А вечером того дня, засветло еще, вышла во двор вешать постиранное белье, а оно враз коркой затвердело. А я в одном платьице и не чувствую холода. Вот климат! Днем было больше двадцати жары, а ночью — мороз. И это начало сентября!
Пришла наша чешская мебель
Широченную раздвижную койку не стали даже раскладывать, она и в собранном-то виде почти от стенки и до стенки место заняла. Спокойно вдвоем на ней помещаемся. А Лене сделали из ящика аккуратный топчанчик. Шкаф еле поместился. «Сундук» встал на кухоньке. Словом, наша мебель заняла все место, оставив лишь узенький (двоим не разминуться) проход к окошку.

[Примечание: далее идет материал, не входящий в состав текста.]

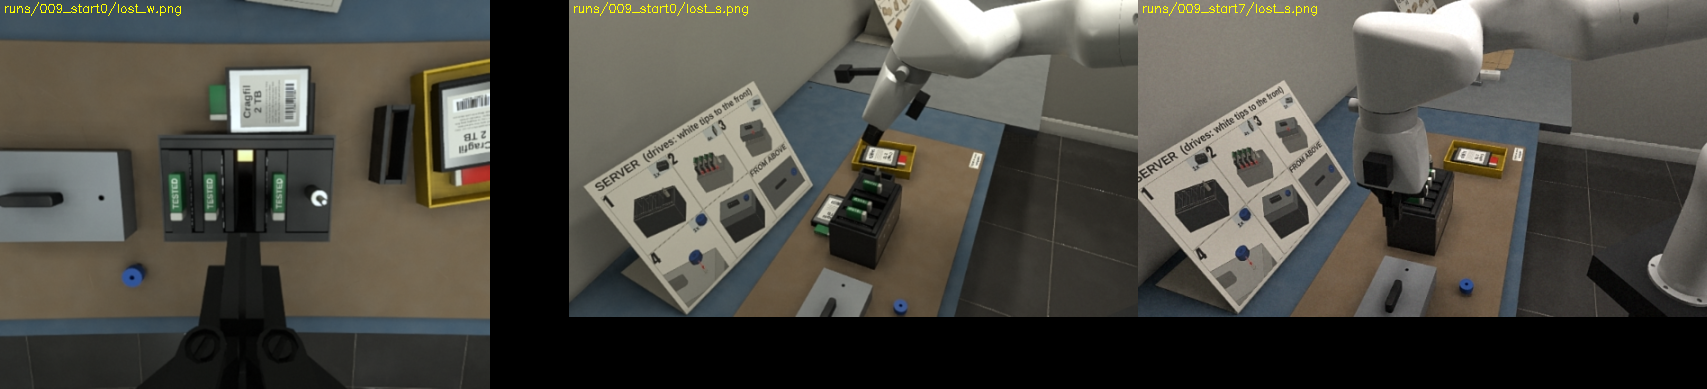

Пришли соседи смотреть, потом девчата конторские, Саша Кеммер. Даже Анна Михайловна припожаловала на чешскую мебель глянуть. «Тля такой мепель ната фам тать пальшой кфартира», — сказала она, поселив надежду. Ну конечно же, мы тут временно, в этой конуре. Ведь специалистам, говорят, по целому финскому домику положено. Впрочем, хватило бы нам и половинки дома, как у Кеммеров.
Птичник и птичницы
Мне как зоотехнику-бригадиру дали лошадь, старого, нескладного мерина по кличке Мальчик. Утром иду в гараж совхозный, где и конюшня находится, запрягаю Мальчика в легкий тарантас и ленивой рысцой на ферму. А там какую только работу не делаю. Нет, птичниц собой не подменяю, делаю свою, бригадирскую. Сперва птицу просматриваю, потом вдвоем с Эльзой собираем в огромную корзину с крышкой больных, тех, что нахохленные сидят, с распухшими веками, с посиневшими или просто увядшими гребешками. Для больных отдельный закуток отгородили. Вкалываю им рыбий жир и антибиотики. Назавтра уже проявится, кому помогло. Большей части не помогает ничего… Каждый день выносим по несколько десятков павших. Но и так в арочниках все еще тесно. Каждый на три, от силы четыре тысячи рассчитан, а в них почти по пять тысяч несушек запихано. И от тесноты да еще от нехватки полноценных белковых кормов появляется каннибализм, то есть расклев… Начинают клевать слабых, сзади. Сначала до крови расклюют, а потом и кишки заживо повытаскивают. Бр-р-р.